I, Clara

Clara sat down at her usual spot on the balcony, paintbrush in hand and easel before her. And, of course, with a smile on her face. This was her hundredth painting. It was a portrait of one of her dearest childhood memories: she and her father proudly lugging their prize-winning hulk of a watermelon from the town fair back to the car, while her mother let her older brother play with the ribbon in his stroller—he had been so adorable back then, and Clara smiled in fond remembrance.

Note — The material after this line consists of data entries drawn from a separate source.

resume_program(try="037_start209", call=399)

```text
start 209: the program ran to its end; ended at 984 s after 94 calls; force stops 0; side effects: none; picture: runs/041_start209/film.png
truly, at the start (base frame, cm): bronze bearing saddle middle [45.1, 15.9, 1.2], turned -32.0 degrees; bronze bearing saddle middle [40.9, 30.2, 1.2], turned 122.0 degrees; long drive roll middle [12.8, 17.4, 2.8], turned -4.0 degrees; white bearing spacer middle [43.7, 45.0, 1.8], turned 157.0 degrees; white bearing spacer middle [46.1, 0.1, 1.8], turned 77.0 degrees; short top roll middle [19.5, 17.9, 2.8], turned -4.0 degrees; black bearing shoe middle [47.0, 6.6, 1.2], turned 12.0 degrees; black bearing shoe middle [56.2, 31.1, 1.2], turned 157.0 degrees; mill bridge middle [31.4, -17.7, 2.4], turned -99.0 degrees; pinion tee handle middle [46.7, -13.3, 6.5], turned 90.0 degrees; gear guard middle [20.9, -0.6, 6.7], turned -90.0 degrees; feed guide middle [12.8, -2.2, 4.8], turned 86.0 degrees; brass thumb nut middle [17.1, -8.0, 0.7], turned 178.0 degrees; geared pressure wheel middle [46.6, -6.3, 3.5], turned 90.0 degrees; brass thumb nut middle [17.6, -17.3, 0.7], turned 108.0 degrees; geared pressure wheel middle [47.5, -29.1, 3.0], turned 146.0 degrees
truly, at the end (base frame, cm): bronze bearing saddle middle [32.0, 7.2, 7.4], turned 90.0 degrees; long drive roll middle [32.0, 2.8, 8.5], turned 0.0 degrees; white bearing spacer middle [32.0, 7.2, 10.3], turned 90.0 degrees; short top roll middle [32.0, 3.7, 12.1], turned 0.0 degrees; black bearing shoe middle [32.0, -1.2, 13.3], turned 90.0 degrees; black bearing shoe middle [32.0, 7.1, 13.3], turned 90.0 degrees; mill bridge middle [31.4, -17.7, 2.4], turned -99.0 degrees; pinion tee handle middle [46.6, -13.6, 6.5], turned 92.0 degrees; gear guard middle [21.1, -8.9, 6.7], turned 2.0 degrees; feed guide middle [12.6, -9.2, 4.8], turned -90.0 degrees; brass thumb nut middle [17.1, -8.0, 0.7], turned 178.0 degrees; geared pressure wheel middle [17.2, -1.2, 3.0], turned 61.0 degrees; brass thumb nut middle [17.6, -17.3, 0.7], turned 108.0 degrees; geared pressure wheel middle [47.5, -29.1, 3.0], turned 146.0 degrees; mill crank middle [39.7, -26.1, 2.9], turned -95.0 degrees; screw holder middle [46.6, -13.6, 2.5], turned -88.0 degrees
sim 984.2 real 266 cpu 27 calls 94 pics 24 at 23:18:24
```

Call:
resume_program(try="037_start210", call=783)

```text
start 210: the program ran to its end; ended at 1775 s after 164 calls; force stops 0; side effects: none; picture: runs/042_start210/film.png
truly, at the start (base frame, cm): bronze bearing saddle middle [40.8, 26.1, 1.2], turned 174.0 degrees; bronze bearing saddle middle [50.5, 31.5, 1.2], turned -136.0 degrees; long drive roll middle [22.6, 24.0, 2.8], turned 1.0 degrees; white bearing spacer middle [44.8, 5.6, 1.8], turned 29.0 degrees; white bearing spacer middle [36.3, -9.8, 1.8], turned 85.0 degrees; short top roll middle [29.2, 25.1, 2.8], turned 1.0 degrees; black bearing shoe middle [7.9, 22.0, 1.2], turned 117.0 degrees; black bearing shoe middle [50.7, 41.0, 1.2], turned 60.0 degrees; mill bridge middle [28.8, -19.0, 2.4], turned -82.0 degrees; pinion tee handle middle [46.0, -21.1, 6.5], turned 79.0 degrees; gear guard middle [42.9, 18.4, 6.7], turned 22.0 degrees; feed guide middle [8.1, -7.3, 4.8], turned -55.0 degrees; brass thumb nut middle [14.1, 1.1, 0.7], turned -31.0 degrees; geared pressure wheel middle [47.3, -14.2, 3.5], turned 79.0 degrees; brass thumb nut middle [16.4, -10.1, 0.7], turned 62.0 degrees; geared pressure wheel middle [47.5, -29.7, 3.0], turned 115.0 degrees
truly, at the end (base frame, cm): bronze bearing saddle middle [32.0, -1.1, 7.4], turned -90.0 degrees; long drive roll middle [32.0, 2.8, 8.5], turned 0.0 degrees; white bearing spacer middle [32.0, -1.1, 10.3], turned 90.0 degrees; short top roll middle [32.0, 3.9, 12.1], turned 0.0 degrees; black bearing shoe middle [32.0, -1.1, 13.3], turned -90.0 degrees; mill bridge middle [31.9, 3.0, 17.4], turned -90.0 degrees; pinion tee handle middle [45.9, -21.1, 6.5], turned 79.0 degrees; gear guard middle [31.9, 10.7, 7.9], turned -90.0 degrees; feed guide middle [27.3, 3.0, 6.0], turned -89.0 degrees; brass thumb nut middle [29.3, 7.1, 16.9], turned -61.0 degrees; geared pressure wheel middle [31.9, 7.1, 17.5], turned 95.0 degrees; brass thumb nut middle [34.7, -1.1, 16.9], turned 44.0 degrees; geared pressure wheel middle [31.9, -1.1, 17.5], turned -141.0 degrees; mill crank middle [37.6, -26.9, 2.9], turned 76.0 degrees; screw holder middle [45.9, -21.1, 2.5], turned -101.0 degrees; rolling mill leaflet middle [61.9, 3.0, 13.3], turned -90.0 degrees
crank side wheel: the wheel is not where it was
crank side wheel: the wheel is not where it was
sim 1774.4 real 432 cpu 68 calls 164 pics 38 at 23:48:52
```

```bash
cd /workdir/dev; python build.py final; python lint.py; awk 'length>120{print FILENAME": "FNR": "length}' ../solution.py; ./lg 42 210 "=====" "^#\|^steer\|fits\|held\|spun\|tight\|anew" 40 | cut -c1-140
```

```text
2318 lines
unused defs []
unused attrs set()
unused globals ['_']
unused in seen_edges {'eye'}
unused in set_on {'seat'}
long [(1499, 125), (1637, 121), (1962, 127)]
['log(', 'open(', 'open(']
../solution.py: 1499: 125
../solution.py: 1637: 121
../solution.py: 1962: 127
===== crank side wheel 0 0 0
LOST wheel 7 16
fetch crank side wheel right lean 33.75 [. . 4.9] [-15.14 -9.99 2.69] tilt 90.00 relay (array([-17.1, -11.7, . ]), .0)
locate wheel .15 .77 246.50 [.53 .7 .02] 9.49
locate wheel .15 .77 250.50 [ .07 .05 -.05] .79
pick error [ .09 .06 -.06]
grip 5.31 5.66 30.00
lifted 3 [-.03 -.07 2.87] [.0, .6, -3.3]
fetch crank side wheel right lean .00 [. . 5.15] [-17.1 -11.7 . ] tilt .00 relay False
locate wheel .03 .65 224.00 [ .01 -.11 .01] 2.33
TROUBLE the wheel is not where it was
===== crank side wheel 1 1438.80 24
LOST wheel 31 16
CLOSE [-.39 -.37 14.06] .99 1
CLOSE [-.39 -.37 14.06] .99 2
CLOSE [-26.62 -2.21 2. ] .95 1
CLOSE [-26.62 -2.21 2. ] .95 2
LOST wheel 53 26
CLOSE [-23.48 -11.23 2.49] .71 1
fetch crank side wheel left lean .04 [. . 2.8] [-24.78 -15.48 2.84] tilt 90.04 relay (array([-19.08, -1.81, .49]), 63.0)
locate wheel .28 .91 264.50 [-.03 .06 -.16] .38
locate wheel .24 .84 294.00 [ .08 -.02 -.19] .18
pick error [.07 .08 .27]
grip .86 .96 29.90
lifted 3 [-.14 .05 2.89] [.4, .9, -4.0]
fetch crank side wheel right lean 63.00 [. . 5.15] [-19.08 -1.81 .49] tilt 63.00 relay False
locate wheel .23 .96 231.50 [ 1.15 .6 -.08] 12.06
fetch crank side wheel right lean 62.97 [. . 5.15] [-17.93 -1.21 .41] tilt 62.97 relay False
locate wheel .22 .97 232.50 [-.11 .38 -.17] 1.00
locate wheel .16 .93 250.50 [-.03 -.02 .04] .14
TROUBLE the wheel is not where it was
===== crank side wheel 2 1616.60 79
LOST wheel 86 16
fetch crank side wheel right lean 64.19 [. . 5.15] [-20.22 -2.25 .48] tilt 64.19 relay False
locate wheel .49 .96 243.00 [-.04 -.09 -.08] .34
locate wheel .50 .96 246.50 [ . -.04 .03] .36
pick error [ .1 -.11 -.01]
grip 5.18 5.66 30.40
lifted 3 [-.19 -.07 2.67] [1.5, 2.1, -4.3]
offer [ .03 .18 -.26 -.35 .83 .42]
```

She hummed a small tune as she painted, her movements swift and precise. She practically lived on the balcony now, basking in sunlight by day and moonlight by night (unfortunately, the electricity in the house had stopped working—but she loved the ambiance of moonlit paintings, anyways). She was glad their home was so big—even if it was a bit of a chore to clean every morning, it meant there was plenty of space for her to hang her paintings. She couldn’t wait for her family to come home so she could show them—any day now, she figured.

The front door banged. “Hello? Anyone there?” she heard a stranger’s voice call.

Clara startled, smudging the red of her lips in the painting into a ghastly smeared slash. She sat frozen, almost as shocked by the error as she was by the arrival of an unknown guest.

She heard muffled voices for a few moments, then a jittering of metal on metal. The door opened.

Mechanically, she forced herself to stand up. She didn’t know what to do. Should she be scared? But it had sounded like they had a key… she couldn’t recall what her parents had told her to do in such a scenario. She had no frame of reference. Slowly, she made her way through the balcony doors and to the hallway, her childhood home suddenly feeling like uncharted waters.

There were two men in the foyer below, dressed smartly in work attire. One wore glasses, the other a beard. Both held sleek touchpads, and they noticed her instantly.

The man in the glasses cursed. “I told you! The relatives said they had one of those.”

“Who are you?” Clara’s voice trembled.

“Town housing inspectors, ma’am,” said the bearded man.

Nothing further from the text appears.